Archived

Pick of the crop

9 Dec 2010

Lemon Pickers is one of the most exciting Irma Stern paintings to come to the market in recent years. Of exceptional quality, it is a very early work, painted in 1928, confirming Stern as a unique and pioneering artist amongst her peers.

Lemon_Pickerslrma Stern Lemon Pickers

The strong influence of German Expressionist artists like Max Pechstein is evident both in exaggerated forms and dramatic colour contrasts employed to achieve intense emotional and spiritual effects.

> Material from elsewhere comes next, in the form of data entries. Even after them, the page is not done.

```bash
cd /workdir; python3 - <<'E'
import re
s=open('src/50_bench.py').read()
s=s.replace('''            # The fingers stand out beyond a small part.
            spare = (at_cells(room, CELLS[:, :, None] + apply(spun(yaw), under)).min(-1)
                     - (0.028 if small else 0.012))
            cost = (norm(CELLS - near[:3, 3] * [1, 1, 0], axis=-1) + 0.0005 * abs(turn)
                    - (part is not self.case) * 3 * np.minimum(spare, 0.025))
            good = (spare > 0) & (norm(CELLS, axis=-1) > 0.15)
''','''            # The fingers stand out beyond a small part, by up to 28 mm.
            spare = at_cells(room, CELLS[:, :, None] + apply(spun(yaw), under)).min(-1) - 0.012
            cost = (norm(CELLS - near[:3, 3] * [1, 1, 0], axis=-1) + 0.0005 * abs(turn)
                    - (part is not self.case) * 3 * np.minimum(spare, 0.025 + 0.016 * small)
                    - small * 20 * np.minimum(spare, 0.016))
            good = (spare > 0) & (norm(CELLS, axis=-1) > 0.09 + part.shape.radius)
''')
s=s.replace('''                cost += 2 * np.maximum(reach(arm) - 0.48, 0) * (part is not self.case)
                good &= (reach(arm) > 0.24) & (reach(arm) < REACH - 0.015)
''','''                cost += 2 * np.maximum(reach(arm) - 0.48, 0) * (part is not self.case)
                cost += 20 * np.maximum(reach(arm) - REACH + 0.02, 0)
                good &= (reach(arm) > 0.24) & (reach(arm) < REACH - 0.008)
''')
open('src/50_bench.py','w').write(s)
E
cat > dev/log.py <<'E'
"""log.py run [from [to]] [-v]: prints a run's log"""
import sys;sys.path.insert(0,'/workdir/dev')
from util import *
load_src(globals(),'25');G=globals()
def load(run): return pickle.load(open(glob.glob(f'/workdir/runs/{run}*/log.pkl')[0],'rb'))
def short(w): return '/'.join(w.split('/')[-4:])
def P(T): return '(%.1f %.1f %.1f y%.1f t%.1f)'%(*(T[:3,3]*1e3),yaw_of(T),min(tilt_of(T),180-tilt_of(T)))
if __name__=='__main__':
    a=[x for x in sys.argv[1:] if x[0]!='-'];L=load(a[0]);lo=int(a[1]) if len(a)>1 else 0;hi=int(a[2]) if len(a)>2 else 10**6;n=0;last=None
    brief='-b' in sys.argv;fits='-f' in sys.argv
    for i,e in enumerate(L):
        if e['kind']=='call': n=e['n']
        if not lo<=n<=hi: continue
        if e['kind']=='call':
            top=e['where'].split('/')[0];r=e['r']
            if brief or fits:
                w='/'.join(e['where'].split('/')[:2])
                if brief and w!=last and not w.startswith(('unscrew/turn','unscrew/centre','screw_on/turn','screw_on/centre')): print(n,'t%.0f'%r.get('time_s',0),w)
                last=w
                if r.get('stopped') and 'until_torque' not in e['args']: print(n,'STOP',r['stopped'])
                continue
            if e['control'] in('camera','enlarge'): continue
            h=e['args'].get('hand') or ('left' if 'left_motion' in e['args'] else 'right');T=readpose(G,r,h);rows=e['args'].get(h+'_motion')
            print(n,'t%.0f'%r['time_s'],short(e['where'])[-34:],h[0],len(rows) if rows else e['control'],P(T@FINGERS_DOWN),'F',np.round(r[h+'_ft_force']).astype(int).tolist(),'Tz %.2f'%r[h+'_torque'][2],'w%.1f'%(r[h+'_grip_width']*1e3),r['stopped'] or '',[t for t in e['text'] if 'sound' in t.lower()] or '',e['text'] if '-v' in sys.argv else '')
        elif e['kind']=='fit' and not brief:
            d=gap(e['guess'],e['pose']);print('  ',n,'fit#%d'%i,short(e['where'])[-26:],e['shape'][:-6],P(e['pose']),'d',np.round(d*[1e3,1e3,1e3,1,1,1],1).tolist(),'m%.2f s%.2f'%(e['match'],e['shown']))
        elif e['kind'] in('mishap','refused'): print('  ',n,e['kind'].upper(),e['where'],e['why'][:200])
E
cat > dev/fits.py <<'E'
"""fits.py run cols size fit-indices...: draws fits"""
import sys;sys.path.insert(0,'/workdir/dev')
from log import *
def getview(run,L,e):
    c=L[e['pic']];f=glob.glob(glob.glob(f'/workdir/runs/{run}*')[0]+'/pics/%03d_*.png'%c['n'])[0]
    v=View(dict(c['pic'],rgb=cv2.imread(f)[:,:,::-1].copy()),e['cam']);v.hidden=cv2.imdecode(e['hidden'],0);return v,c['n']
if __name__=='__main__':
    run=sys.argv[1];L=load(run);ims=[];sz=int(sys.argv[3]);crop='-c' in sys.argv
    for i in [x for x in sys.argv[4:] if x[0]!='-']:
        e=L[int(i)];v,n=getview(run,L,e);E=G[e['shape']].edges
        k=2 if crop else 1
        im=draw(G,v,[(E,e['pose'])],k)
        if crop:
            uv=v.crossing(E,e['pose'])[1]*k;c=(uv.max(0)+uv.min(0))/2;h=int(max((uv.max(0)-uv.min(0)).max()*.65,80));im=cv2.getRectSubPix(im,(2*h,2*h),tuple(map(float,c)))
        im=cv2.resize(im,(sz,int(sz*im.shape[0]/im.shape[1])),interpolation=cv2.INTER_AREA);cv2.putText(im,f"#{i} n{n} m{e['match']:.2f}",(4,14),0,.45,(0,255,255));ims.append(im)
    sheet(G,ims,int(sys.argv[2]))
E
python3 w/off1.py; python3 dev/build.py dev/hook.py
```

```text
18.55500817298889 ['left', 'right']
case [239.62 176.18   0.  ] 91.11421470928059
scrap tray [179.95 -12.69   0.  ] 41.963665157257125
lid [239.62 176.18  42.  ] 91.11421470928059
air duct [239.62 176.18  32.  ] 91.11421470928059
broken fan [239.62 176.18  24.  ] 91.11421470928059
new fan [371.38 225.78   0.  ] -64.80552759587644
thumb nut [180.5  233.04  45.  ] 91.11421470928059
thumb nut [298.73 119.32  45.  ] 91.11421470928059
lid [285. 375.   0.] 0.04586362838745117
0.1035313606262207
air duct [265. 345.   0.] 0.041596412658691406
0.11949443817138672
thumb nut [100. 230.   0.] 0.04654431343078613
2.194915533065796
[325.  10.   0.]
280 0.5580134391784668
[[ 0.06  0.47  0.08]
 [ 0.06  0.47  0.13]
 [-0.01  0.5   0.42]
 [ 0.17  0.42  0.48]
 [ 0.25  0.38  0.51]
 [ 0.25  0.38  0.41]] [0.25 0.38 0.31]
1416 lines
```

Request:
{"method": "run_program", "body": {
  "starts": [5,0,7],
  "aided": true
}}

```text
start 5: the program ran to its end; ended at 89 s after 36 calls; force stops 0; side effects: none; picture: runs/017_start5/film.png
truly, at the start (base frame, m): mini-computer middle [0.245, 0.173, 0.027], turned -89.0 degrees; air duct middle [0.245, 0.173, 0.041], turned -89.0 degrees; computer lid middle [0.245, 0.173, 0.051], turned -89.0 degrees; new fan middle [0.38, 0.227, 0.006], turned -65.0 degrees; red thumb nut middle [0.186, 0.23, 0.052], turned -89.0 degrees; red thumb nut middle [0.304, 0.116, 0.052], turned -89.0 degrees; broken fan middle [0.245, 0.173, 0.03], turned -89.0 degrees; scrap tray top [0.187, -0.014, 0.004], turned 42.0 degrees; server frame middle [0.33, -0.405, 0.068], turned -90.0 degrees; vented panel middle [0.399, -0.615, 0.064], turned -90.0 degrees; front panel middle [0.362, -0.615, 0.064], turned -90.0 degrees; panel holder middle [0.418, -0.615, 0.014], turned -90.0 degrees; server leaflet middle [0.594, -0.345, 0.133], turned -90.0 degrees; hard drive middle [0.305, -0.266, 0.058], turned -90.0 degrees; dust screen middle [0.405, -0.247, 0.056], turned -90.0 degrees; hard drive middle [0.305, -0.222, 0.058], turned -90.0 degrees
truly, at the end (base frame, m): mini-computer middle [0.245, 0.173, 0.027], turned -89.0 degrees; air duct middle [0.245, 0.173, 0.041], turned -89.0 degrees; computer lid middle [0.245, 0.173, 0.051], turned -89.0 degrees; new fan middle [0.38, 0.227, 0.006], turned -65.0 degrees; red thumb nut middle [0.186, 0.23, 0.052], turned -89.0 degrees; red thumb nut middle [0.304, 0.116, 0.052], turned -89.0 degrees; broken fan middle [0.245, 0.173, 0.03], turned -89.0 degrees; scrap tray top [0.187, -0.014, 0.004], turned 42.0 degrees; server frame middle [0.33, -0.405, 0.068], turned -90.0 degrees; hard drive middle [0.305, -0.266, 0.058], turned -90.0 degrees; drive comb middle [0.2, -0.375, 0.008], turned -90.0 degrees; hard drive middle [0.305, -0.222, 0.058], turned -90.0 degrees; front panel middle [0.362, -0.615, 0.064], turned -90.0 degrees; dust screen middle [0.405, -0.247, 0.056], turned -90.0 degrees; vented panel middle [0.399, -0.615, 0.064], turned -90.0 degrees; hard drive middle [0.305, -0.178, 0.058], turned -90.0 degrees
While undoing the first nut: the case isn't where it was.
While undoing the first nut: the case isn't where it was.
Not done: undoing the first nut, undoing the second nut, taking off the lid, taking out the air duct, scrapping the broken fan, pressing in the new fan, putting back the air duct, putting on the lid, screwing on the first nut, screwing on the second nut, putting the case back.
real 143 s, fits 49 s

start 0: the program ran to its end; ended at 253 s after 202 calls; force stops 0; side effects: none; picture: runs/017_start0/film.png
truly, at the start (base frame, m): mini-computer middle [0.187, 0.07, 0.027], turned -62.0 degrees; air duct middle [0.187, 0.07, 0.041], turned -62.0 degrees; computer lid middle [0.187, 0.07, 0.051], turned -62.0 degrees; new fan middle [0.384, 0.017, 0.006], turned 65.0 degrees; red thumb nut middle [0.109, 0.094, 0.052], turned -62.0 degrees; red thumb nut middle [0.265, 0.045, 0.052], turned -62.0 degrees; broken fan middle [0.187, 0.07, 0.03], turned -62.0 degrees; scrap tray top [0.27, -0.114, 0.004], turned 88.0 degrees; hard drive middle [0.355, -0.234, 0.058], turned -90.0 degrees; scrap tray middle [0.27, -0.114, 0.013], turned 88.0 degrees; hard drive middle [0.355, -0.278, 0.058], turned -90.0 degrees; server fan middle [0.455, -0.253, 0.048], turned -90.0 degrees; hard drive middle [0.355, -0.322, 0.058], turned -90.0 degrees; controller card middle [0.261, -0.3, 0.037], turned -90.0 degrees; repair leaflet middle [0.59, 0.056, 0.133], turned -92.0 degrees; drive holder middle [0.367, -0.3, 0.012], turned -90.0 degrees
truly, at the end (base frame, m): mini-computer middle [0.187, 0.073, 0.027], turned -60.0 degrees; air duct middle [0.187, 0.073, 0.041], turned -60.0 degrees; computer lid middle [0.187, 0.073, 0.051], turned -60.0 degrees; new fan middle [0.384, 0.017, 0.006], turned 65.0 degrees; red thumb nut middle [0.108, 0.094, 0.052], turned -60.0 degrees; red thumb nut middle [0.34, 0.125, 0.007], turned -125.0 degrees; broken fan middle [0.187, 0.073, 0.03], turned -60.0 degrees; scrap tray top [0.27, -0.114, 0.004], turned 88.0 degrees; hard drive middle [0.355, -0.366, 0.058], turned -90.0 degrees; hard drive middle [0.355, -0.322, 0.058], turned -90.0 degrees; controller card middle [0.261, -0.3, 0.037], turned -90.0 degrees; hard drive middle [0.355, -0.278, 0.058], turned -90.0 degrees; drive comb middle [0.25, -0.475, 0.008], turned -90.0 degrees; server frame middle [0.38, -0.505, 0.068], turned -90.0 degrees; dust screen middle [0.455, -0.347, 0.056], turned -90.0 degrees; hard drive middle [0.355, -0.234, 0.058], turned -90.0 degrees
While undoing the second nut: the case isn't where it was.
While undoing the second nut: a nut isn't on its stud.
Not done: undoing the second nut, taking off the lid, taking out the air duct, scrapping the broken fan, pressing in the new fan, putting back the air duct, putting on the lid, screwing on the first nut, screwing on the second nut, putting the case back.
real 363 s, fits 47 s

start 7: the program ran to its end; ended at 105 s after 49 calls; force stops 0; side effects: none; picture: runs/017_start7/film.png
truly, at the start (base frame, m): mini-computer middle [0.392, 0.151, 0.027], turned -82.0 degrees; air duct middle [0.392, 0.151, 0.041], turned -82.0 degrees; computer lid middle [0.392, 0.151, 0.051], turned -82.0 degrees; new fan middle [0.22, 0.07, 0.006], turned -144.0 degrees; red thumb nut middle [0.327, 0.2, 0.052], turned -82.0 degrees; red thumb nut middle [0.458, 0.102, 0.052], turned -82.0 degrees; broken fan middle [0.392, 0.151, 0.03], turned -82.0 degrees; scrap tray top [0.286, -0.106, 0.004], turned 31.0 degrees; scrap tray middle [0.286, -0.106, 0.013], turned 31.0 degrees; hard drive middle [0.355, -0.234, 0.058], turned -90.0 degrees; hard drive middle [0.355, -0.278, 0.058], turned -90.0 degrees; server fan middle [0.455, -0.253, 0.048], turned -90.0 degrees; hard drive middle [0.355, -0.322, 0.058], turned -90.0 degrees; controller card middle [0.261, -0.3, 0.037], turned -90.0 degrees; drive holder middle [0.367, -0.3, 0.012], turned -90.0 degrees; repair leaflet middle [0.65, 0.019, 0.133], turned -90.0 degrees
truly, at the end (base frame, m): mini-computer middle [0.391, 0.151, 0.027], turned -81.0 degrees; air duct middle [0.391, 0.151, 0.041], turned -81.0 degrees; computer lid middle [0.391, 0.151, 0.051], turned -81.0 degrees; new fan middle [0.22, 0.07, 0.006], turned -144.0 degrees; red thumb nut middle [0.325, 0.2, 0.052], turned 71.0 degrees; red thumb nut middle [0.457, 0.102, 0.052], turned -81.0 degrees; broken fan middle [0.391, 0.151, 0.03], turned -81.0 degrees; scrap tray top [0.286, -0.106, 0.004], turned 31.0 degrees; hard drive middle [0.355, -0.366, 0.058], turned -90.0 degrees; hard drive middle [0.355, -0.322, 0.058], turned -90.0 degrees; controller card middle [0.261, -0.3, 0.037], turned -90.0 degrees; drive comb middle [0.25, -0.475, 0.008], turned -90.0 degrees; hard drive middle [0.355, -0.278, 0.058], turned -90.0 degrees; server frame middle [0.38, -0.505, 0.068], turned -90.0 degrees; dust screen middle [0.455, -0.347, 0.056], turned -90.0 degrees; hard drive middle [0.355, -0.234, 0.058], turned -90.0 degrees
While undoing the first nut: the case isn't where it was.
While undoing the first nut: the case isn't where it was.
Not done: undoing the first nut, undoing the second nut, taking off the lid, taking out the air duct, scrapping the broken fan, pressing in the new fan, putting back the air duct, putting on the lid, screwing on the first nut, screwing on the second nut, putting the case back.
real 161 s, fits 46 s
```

The painting effectively describes Stern’s vision of an idyllic and unspoilt paradise. An oft-quoted remark by Stern – “I fled from burning Europe into a land of strong colours” – illuminates the impetus of a work such as this.
Her search for a fantastic and exotic alternative to conventional European culture was prefigured in the works of artists such as Paul Gauguin. The voluptuous girl in the foreground, arches her body curved in a sinuous pose as she reaches up to the fruit above her. She gazes down at a basket of lemons in the foreground that symbolises fecundity and suggests a world of plenty.

Stern’s figures are derived from her observation of women while visiting Swaziland in March 1926 and again in October and November 1927, shortly before this painting was executed. The maidens wear traditional cloths draped over one shoulder in typical Swazi fashion. Their hair is styled and straightened with a mixture of red ochre and fat.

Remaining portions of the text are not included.